Sizde durum nedir arkadaşlar?
 

Debussy

Moderator
Yönetici
#2
Tam bu konu aklımdaydı, hatta baslik bile aynıydı, konuyu görünce sasirip gece uyku sersemi bu konuyu mu açtım yoksa dedim:).

Koku kalitesi çok önemli ancak yaratıcılık da olmalı. Yaratıcılık + Koku kalitesi + Harman Başarısı diyebilirim.
Fiyat performans da bir nebze önemli, istediğim gibi olduktan sonra milimine 100 lira da veririm ama bazı parfümlerde absürt fiyatlar var. Doğallık da arıyorum ama doğal parfüm çok az olduğu için net kriter diyemem.

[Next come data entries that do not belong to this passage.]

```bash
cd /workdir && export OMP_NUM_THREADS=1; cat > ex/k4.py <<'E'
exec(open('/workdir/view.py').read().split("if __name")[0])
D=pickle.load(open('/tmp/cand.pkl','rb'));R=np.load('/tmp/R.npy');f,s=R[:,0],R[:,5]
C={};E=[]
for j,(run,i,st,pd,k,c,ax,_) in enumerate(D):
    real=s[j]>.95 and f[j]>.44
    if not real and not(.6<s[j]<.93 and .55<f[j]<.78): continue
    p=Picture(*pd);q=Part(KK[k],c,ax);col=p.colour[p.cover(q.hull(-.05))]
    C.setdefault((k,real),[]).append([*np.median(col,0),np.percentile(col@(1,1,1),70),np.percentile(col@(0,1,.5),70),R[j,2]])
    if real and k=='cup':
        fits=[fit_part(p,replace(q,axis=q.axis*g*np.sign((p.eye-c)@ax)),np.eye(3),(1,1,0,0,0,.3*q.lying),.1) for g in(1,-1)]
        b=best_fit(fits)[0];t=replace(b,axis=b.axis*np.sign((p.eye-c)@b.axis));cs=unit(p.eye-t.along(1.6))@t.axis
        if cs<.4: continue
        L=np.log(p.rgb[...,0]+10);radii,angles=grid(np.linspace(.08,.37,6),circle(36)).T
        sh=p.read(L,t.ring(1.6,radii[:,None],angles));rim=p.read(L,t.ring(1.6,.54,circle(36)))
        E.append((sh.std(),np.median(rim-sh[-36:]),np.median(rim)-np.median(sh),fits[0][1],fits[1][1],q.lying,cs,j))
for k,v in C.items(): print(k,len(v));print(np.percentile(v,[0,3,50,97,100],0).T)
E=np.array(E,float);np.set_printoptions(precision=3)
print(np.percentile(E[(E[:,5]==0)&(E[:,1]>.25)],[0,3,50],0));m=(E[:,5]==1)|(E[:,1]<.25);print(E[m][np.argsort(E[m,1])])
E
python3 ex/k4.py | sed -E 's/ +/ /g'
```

Genel beğeni, kullanilabilinirlik ve fark edilirlik gibi unsurlari karşılayan 3 - 4 parfüm varsa yeter zaten, o maksatli bir arayisim biteli çok oldu şahsen benim. Bu yönde oluşturulmuş bir koleksiyon benim acimdan manasız. O nedenle bu kriterler benim için sonradan geliyor.
 
Son düzenleme:

Ustad

Dr Hobbit, omurga önemlidir Kardeşim.
Yönetici
#3
Ben bu konuda biraz bencilim sanırım. Önce benim hoşuma gitmesini isterim. Genel beğeniyi fazla umursamıyorum. Tabi fazla şikayet gelmesi durumunda kullanırken dikkatli olurum ama kokuyu kullandığım için en fazla hisseden ben isem bunun keyfini de sürmek isterim.
Kalitesi, derinliği ve farklılığı benim için önemli olan diğer unsurlar. Bunlar alım sürecindeki kriterler fakat bu noktaya her zaman tesadüfen gelmiyoruz. Bir takım unsurlar bize bu parfüme giden yolu açıyor. Onlarda benim için kokunun parfümörü ve burnuna güvendiğim bir kaç blogger ve arkadaşlarımın yorumları.
 

Mehmet

Meşe Yosunu
#4
Güzel özetlemişsin abi ilk mesajında. Dediklerine katılıyorum. Ancak özellikle şekerli kokulara ve piyasa kokularına karşı (eros, one million vs.) ön yargım mevcut. Parfümeriye girdiğimde lacoste hugo boss vs. markalarının yanına yaklaşmak bile içimden gelmiyor. Belki ön yargıdan mıdır bilmiyorum ama bana hepsi aynı kokuyor. Parfümlerde bir kompozisyon yok, hoş kokan bir aura yakalamışlar ve sürmüşler piyasaya. Beni bunlar acayip irrite ediyor. Keza şekerli kokularda da aynı hissiyat mevcut ve maalesef kriterlerimi bu kokulara uygulamak bile içimden gelmiyor.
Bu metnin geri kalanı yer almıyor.